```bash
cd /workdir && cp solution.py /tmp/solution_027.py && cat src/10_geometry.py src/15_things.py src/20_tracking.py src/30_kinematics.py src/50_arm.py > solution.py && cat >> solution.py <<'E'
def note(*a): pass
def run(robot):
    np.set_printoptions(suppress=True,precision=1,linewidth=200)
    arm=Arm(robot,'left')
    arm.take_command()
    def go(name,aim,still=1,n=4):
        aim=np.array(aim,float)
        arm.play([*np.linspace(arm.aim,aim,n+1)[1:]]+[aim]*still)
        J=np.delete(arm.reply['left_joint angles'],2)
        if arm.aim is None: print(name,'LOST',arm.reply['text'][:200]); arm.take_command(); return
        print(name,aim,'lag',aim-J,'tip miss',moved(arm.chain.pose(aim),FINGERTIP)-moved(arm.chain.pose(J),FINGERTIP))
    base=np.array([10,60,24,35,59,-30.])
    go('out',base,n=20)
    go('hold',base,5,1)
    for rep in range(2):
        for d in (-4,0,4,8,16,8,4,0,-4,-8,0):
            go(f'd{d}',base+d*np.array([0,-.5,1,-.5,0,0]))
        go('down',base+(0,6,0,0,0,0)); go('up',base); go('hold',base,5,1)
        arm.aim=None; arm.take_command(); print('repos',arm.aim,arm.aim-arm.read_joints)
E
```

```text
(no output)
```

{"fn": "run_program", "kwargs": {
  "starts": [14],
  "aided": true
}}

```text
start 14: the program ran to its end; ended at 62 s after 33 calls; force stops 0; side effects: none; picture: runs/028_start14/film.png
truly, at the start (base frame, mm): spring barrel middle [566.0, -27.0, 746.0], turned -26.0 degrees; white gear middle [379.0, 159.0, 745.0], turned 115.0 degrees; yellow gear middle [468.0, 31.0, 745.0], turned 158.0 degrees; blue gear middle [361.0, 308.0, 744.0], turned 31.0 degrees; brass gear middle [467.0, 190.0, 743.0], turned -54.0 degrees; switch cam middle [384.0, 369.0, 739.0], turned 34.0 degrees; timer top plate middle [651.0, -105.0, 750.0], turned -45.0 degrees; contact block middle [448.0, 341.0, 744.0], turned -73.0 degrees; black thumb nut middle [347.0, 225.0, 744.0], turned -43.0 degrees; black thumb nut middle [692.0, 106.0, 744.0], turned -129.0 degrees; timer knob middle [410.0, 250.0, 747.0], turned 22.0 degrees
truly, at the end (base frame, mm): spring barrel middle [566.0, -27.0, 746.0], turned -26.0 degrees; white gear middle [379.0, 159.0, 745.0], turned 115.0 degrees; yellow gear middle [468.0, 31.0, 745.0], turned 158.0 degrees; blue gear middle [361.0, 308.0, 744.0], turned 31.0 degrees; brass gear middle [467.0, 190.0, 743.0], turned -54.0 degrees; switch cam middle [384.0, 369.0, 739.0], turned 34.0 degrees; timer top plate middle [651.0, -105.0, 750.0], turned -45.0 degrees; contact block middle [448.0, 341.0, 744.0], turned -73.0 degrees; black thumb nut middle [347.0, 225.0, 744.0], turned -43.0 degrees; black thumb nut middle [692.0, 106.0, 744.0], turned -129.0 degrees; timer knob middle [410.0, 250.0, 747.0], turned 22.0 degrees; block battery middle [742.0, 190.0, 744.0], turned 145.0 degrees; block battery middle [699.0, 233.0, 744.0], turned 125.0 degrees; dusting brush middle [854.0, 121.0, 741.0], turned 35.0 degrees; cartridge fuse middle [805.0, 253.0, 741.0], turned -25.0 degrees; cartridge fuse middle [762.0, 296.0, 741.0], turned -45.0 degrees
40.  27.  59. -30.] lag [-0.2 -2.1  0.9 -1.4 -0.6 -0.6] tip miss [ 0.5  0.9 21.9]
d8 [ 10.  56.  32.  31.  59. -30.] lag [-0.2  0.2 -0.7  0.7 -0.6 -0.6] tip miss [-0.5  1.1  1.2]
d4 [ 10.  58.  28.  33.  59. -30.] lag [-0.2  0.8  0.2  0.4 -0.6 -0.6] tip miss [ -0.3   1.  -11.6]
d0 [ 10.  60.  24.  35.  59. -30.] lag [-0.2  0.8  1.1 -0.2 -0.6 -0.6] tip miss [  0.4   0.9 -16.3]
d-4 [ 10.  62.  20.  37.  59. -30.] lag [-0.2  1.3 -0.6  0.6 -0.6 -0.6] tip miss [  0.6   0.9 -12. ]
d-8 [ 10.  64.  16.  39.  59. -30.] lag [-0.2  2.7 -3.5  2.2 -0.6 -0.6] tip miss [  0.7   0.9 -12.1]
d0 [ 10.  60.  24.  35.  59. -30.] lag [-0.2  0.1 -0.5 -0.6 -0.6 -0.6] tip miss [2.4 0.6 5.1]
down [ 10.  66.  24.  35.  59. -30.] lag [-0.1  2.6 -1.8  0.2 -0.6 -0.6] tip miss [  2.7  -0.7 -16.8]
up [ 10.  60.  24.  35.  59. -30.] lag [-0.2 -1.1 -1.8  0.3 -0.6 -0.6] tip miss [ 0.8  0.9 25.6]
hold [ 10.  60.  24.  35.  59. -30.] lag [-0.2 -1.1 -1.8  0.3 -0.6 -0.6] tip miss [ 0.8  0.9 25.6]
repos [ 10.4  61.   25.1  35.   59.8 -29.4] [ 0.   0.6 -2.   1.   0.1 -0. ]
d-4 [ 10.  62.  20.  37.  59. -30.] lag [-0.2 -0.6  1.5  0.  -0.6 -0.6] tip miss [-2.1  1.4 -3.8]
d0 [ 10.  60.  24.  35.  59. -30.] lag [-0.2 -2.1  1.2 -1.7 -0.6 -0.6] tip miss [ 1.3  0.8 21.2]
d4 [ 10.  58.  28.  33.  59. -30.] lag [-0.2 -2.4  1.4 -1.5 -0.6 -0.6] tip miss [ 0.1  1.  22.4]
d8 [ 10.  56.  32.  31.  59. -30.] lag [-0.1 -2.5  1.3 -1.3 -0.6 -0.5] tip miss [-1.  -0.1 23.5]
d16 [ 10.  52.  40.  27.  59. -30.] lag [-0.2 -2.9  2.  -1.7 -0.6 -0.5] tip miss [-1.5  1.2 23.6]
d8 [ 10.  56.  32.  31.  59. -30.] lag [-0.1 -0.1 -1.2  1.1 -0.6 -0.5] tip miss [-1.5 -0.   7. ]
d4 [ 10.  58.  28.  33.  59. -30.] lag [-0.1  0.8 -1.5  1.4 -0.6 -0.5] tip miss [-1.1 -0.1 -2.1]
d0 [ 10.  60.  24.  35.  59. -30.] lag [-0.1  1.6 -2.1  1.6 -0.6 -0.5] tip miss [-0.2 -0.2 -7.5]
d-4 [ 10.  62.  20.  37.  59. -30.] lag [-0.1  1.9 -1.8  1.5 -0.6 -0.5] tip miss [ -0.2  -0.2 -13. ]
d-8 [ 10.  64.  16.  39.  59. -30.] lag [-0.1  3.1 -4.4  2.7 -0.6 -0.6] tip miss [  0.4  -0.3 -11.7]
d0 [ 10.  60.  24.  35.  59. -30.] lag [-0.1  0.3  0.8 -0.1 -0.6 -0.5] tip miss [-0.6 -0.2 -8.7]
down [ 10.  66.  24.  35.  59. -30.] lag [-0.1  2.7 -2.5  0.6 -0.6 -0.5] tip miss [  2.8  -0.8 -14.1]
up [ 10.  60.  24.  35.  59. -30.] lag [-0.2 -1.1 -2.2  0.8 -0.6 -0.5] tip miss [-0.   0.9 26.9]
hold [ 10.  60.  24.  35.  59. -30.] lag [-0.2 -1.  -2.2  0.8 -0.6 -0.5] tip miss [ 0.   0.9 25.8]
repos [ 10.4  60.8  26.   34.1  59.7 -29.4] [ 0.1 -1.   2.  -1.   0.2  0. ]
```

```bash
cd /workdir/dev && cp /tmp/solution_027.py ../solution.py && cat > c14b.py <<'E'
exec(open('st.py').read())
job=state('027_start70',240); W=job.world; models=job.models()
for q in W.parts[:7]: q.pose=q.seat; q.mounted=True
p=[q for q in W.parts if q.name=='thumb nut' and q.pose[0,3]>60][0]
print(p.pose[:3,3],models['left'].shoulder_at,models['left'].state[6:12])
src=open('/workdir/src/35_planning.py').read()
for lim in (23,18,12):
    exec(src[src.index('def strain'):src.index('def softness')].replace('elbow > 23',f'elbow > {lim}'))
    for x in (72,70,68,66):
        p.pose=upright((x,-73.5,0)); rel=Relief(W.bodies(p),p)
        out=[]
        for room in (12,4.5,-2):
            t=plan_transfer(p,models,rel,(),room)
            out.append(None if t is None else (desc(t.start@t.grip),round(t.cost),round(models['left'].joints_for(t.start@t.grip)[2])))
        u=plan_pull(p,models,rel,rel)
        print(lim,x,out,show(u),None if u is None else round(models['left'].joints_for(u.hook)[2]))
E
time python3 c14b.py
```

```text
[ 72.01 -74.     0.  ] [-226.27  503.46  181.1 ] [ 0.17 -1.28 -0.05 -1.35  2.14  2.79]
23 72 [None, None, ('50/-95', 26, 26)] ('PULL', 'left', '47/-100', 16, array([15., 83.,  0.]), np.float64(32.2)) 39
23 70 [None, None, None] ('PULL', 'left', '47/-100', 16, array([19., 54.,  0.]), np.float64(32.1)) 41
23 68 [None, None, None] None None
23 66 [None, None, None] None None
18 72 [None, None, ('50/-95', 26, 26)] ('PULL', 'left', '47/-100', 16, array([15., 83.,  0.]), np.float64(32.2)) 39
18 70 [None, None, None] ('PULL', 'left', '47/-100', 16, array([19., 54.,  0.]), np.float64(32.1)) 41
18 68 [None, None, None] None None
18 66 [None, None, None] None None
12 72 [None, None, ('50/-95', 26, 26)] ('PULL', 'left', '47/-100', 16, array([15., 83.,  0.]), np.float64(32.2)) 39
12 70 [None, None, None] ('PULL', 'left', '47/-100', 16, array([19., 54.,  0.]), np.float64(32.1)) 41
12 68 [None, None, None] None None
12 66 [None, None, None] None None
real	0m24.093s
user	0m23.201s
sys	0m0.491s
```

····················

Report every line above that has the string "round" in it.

            out.append(None if t is None else (desc(t.start@t.grip),round(t.cost),round(models['left'].joints_for(t.start@t.grip)[2])))
        print(lim,x,out,show(u),None if u is None else round(models['left'].joints_for(u.hook)[2]))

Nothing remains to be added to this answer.